The ESPN Porn Scam

By Douglas Rushkoff. Published in The Daily Beast on 22 July 2009

But the Andrews video has also fueled the spread of highly toxic computer viruses, and quite probably financial thievery and terrorism, by hackers who know the real law of the Internet: The closer an Internet user is to a set of videotaped breasts, the more likely he (and 99% of those who fall into this trap are male) will be to click on whatever he’s told to.

Porn has become our enemies’ ultimate control mechanism, turning a nation of late-night Internet horndogs into an unconscious army of cyberterrorists. Talk about sleeper cells.

Here’s how the hackers’ Erin Andrews seduction scheme works: A user curious to see the sportscaster’s nude video searches through Google, or poses a question on YahooAnswers. The hacker supplies a link to a site that looks like CNN or any other seemingly credible news channel or streaming video service. When the user clicks on “play”—just milliseconds away from what is promised to be Erin Andrews’ naked bosom—a pop-up window comes up (here’s a safe way to see how it works). It contains a blurry image from the video, frozen in pause, along with a message informing the user that his browser has blocked the “live video player” from broadcasting the clip.

Of course, by approving the installation of the video player, the tantalized Internet voyeur has actually installed malware onto his computer, turning his hard drive and processor into part of an ever-expanding army of drone machines capable of wreaking havoc on everything from banks to the Pentagon. Mercifully, while the malware is being installed on your machine, the site usually delivers on its promise of a full viewing of the Andrews video, or some other payoff.

So it’s really just an exchange of value—the problem is that it’s a trade the user doesn’t realize he’s making, and one that might unwittingly place him in the middle of a criminal enterprise. By hiding behind anonymous email and Web accounts, hackers put porn-addicted Internet users to work for them.

Specifically, these hackers, and the armies of computers they control, pay in porn to decode the scrambled letters many Internet sites now use to prevent computers from generating spam or signing up for fake Web accounts that can be harvested for nefarious purposes. Called “captcha,” it’s essentially a test that’s easy for a human to complete, but difficult or impossible for a computer to do.
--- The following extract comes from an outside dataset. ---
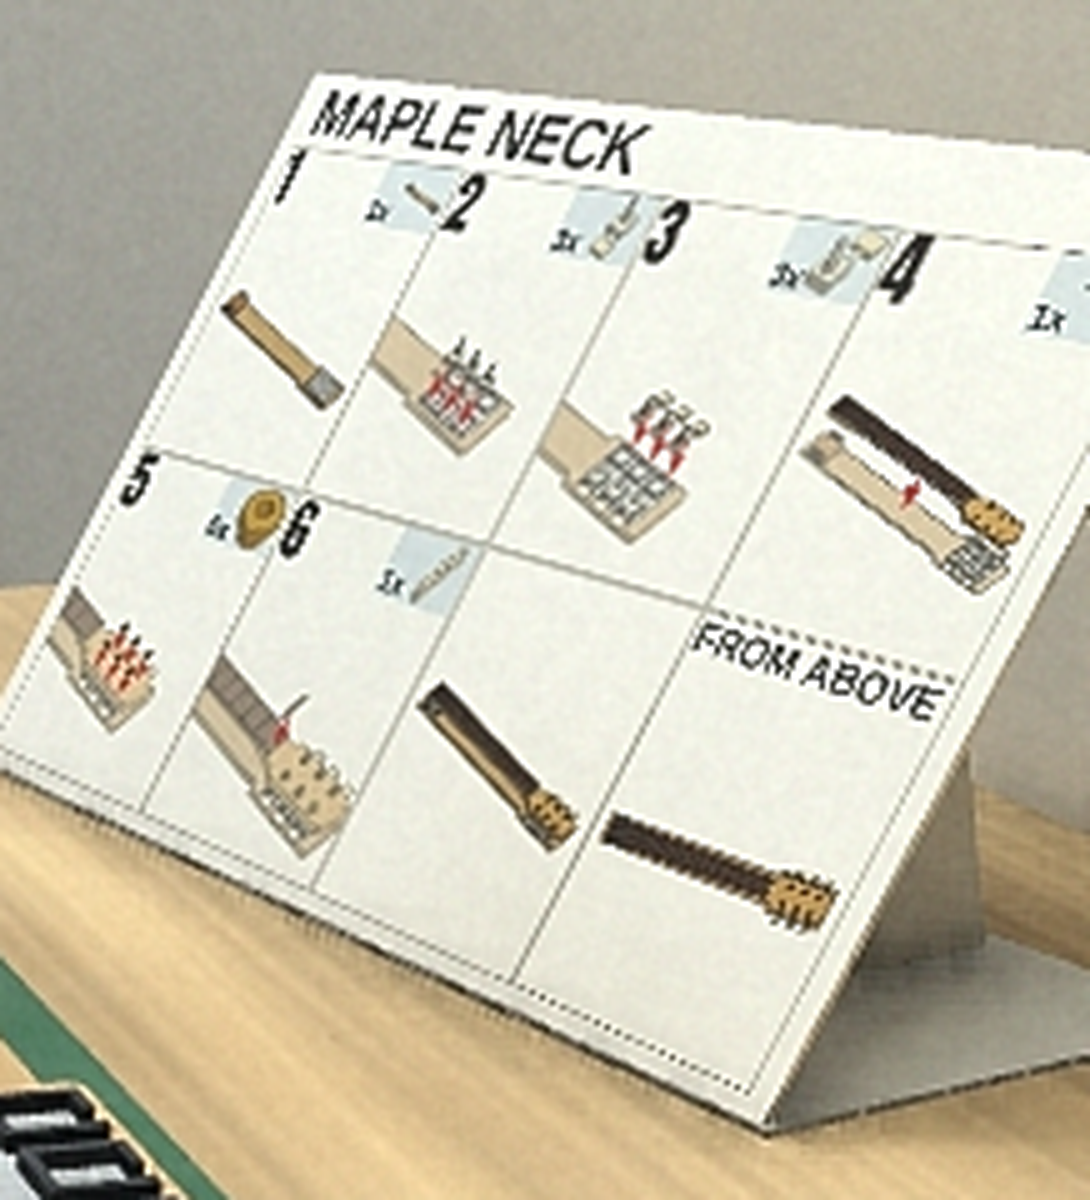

So instead of wasting its own processing cycles trying to descramble the jumbled letters, these hacker computers farm out the work to the millions of round-the-clock porn users. One program I’ve seen takes the form of a virtual stripper “game,” in which the sexy avatar offers to remove another garment for each “task” the player completes. The user completes the captcha for the machine to plug in at one location on the Internet, and at another—like a chicken pecking at a doorbell—the human gets his pellet of porn.

By getting in on the Internet’s most dependable growth industry, computers have the currency they need to get human beings to complete the tasks that machines can’t complete themselves. In a sense, they hire us to do their dirty work for them, and pay us in provocative pixels.

Meanwhile, as we perform the mechanical tasks too lowly for computers, the computers get to pass themselves off as human, commandeer another few thousand Hotmail accounts, spam the Internet universe with more alluringly packaged viruses, and take over even more of our machines. And so the cycle continues.

So what? Ask the Pentagon about last month’s security breach—likely a botnet attack originating in China, or any of the dozens of U.S. banks whose computers have been infected with bots operated by six guys in Ukraine. And these attacks are considered to be mere “tests” for the onslaught to follow. Porn has become our enemies’ ultimate control mechanism, turning a nation of late-night Internet horndogs into an unconscious army of cyberterrorists. Talk about sleeper cells.

As long as porn, especially value-added porn—such as a famous, beautiful sportscaster in a banned video—remains in relatively scarce supply, it will also remain the ultimate Internet currency, providing computers and hackers behind them with the ammunition they need to keep at least a few million of us doing their bidding. One can only imagine the Obama administration getting involved on the basis of national-security interests, using the defense budget to subsidize free porn and putting these hackers out of business.